Indica com a cabeça a saída da sala. Não fazia a menor ideia de onde estávamos indo, mas vejo quando paramos em um local diferente de toda escola. Era como um jardim, um grande e bonito jardim.

   — É aqui que praticamos jardinagem, e onde eu pratico...

   Ele faz um movimento leve com a mão e logo uma flor de pétalas avermelhadas surge por entre o marrom da terra. Por mais que fosse uma habilidade que eu também possuísse, não me impediu de parecer surpresa diante dele.
Ele riu ao me observar com as sobrancelhas erguidas e um leve "o" entre meus lábios, e com outro movimento a grama verde rala começa a expandir-se.
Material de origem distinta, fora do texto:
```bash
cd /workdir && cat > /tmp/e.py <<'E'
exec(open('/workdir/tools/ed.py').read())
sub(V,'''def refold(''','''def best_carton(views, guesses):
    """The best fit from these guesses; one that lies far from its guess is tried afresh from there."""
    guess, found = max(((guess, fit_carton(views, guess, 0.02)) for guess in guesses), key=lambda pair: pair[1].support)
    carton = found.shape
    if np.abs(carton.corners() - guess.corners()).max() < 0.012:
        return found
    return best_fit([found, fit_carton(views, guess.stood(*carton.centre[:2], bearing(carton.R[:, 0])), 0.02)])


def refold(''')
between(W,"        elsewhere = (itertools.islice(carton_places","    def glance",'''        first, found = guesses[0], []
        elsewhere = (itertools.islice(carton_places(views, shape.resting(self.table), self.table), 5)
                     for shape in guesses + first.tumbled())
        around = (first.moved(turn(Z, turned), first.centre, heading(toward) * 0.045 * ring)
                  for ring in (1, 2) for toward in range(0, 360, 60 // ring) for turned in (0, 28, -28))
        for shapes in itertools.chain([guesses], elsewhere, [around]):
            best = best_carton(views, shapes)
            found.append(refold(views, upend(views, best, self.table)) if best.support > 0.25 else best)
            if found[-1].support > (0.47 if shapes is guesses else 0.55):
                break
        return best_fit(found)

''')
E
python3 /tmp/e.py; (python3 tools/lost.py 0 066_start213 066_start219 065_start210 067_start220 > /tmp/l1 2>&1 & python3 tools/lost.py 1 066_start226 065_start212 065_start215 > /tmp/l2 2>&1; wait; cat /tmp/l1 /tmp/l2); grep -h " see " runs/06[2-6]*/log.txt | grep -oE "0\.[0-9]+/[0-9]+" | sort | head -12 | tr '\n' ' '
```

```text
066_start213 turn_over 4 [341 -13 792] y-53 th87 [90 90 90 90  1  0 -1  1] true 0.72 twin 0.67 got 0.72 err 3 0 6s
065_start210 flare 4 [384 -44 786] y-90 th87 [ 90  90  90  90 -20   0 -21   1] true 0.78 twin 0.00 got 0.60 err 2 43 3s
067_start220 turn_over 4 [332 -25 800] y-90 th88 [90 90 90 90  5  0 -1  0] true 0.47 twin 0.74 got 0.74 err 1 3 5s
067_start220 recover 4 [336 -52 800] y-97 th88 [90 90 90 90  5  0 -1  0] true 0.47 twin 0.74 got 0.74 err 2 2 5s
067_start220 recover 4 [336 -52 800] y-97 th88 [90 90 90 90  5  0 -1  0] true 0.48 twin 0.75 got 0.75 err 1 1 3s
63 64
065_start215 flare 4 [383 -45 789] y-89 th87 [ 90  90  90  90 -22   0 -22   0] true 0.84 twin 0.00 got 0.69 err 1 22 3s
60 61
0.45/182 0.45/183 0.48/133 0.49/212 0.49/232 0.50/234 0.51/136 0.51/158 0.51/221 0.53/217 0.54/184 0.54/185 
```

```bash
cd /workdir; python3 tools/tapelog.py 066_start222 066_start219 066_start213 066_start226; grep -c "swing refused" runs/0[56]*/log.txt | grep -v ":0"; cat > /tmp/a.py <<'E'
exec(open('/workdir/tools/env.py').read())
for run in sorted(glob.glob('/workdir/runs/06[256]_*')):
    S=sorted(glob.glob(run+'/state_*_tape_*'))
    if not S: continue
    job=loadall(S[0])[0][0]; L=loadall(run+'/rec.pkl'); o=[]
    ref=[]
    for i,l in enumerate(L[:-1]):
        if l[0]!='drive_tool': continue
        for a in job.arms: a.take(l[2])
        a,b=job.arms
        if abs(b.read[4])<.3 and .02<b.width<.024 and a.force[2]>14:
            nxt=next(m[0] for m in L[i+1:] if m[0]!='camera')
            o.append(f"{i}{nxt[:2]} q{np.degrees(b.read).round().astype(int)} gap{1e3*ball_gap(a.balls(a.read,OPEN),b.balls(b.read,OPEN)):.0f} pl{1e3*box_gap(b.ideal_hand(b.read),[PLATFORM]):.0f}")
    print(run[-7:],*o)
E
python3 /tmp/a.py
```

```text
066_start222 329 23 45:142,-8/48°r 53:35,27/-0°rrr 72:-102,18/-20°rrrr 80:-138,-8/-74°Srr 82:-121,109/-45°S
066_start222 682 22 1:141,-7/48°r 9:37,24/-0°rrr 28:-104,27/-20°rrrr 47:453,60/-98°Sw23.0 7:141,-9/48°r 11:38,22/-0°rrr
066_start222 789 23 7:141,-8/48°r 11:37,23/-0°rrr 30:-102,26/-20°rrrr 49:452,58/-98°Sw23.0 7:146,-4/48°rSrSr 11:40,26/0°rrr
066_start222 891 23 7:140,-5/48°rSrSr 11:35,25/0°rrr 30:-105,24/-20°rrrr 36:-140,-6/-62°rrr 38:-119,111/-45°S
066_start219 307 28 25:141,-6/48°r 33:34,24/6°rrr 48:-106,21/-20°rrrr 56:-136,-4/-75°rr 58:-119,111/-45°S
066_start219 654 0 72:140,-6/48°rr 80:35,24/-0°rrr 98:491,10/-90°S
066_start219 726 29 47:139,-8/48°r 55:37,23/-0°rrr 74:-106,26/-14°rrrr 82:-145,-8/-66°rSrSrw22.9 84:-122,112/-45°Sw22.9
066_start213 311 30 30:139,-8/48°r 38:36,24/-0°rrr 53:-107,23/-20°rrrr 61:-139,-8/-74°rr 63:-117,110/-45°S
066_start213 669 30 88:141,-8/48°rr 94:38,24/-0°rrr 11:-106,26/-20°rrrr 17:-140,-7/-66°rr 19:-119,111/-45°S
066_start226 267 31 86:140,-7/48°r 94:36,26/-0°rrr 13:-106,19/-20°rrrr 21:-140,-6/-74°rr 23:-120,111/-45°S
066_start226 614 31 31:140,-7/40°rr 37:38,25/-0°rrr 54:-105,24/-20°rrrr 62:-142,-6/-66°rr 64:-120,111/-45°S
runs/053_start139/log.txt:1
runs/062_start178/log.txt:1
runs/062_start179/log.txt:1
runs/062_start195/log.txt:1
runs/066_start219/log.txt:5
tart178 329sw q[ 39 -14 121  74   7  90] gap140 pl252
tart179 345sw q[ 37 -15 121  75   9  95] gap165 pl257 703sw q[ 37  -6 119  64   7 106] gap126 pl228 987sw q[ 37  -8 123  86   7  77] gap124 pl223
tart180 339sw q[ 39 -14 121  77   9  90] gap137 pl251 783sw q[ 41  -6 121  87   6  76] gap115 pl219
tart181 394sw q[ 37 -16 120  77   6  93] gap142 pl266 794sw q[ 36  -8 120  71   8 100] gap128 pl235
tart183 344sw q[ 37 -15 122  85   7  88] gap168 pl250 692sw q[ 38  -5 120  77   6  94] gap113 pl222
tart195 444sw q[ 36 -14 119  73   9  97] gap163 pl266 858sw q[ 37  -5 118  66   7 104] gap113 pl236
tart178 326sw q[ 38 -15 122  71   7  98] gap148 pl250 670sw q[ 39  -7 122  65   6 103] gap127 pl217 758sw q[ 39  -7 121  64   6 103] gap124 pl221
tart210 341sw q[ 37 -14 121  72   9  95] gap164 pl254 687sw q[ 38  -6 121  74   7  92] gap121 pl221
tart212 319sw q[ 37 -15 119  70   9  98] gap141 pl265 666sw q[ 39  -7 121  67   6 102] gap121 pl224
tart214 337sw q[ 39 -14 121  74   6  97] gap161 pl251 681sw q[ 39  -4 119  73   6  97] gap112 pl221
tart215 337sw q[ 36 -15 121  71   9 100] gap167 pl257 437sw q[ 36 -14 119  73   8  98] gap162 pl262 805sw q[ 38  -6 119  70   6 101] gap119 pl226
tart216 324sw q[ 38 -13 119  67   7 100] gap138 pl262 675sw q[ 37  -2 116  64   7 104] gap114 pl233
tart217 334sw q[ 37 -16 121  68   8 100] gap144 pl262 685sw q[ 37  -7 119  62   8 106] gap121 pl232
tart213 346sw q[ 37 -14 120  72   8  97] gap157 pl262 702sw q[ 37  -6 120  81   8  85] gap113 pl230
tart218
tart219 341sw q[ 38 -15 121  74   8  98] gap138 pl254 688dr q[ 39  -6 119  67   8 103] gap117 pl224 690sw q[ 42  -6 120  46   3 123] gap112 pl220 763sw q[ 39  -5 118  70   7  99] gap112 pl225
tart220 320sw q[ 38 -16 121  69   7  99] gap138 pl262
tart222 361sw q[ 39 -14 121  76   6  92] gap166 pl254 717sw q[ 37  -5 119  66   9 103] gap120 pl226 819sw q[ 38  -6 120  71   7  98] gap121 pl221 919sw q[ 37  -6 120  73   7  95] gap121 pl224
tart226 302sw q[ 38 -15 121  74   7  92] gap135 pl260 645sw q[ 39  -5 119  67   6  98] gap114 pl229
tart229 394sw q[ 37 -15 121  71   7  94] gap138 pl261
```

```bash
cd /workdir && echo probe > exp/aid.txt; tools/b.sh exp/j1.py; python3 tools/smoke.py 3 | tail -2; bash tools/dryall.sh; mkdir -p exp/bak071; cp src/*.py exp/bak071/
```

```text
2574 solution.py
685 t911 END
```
   — Consegue saber a dimensão dessa habilidade? - Pergunto. No fundo também era uma dúvida sobre mim, que não sabia quase nada sobre minhas habilidades.

   — Bom, até onde eu sei posso controlar o elemento terra, incluindo areia, pedras, minerais, rochas, ou poeira. É possível levitar rochas, causar tremores de terra, saber onde as falhas tectônicas estão e derivados. - Ele me olhava orgulhoso, mas ao mesmo tempo seu olhar continha um certo pesar.

   E então ele fecha os olhos, a pequena ruga em sua testa indicava o quão concentrado ele estava, além da energia que conseguia sentir vinda de seu corpo. Sinto um tremor ao redor de chão onde eu me mentinha em pé e  me assusto quando uma pedra diferente perfura a grama esverdeada e voa em minha direção, e como reflexo a seguro com precisão.
Eu o olhava admirada assim como ele me olhava orgulhoso pelo que acabara de fazer. Apesar de toda a terra que a rodeava, era uma pedra de cor violeta e se intensificava ainda mais com a luz branca do céu nublado.

   — É uma ametista, da família das pedras de Quartzo. - Ele diz enquanto se aproximava. — Ela limpa a energia negativa.

   — É muito bonita. - Encaro ele e por um momento esqueço do que realmente fui fazer ali.

   Ele abaixava o olhar vez ou outra, e escutava também as batidas do seu coração acelerarem. Em seus pensamentos rondavam algumas dúvidas, o medo de que eu o atacasse era um deles. Ele provavelmente havia sentido a energia que emanava do meu corpo, assim como também sinto a dele.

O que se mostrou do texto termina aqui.